Comment by thisisit

25 days ago

Recently I had a request come through to allow finance analysts to vibe code their apps. During a discussion one of the finance managers let the cat out of the bag. Turns out our CFO had met fellow CFOs at a get together. They talked about how each of them were using AI. Our CFO was lagging behind and felt that we need to "accelerate" our usage of AI. He wants to push it just because he lost a bragging contest.

> He wants to push it just because he lost a bragging contest.

That is an uncharitable interpretation, IMO.

The CFO heard of a novel technique used by his peers in other companies, and they reported good results. He wants to try it within his organization too. As an executive, he is paid to (among other things) keep abreast of such developments in the industry and ensure that the organization he is leading is not caught flat footed in the market.

  • Peer-pressure driven management style. Fantastic.

    • Right right, I'd prefer management lock themselves in a closet and not engage with the outside world.

    • I am guessing you were being snarky. Care to explain what about it you find about it objectionable?

I call this Dinner Driven Development. That feeling of being Patrick Bateman when everyone is sharing their calling cards must be every C-suite's nightmare.

Things like this make me realize the software engineering 'industry' is not a real industry.

There are people who write important software that the world runs on, but they do it outside the 'industry'.

A real industry should be responsive to events of nature, or at least the market, not vibes.

  • I don't know why you think a "real" industry would work in the most idealized way. The media heavily reports on the stupid insane crap of the tech industry, that doesn't mean every other industry is sane they're just not as vocal on Twitter.

    • Having worked in electronics, mechanics and software engineering the latter is definitely the insane clown show of the three. With the others sure you have some craziness once in a while but you are still being constrained by the real world and solid engineering principles.

  • Oh its well within industry norms for leaders to make decisions based on dick measuring contests.

  • > A real industry should be responsive to events of nature, or at least the market, not vibes.

    Market is vibes! The price of something at a moment is, for example, what market participants collectively agree what the price of it should be.

  • Hate to break it to ya, but this is how most C-suites operate. Their job isn't to run a company well.
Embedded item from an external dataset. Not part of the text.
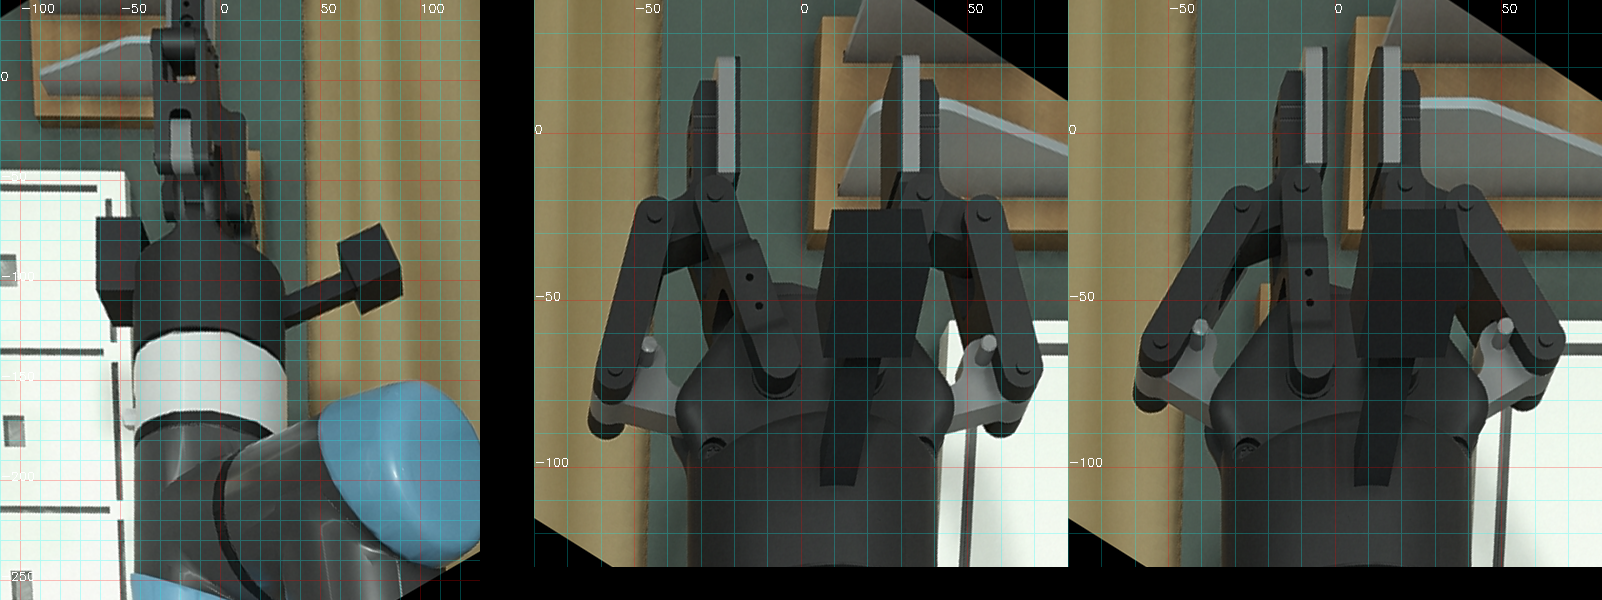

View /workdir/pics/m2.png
It's to appear to the board/investors that they're running a good company.

    It is a better play to do the popular thing in a way that measures as "ahead". Then it's hard to argue against a raise. But if you stick your neck out on your thoughtful expertise, it can take years or more for the value to come thru. You can easily be replaced by then.

    The only antidote is a board that has a real working nuanced understanding of the entire industry. But this rarely happens, for many reasons.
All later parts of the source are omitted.